On another site, someone who is a self-admitted alcoholic said that he had been thinking about going to Al-Anon. He said, "I heard it was good for relationships."

I think that we are often products of our environment. We are what we are taught and what we see. Sometimes, we just don't know any other way and don't know that what we are doing is unacceptable behavior. After all, we saw our father, our uncle, our mother, our aunt, our pastor, etc. act this way for years. Who am I to say what they do is wrong? Who am I to know? It stood me in good stead for many years, why should I change now?

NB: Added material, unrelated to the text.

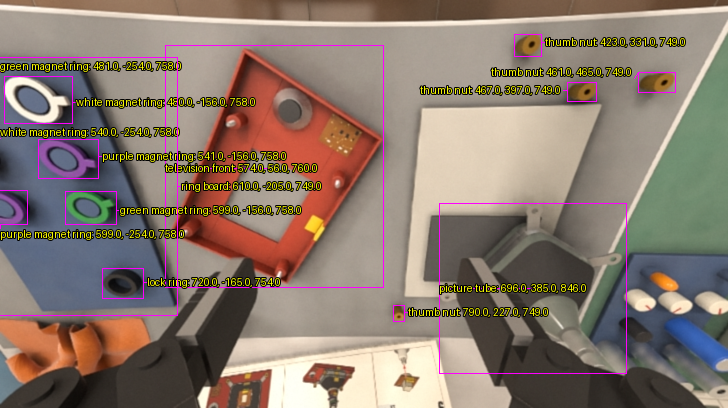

If all you have seen is abuse and dysfunction, how can you know that it is unacceptable behavior. When you add the thinking to the drinking and drugging, what is often a thought becomes an action.

Stayed in an abusive relationship for 7 years and couldn't figure out why I stayed. I was looking for the right time to leave and it never happened. When I finally kicked him out, it couldn't have been worse, I had no food, no money, no job, no prospects, no car (had two when I married him), and no hope. I didn't have Al-Anon back then.

I figured, if you can't beat them join them and I started drinking (couldn't stand to be near him unless I too had been drinking), he hit and I started hitting back, and the abused became the abuser.

I not only had the thinking behind the drinking, I had codependent issues and the old tapes from my childhood. My father was an alcoholic who died from his disease. My mother died at the age of 40 because of her food addiction.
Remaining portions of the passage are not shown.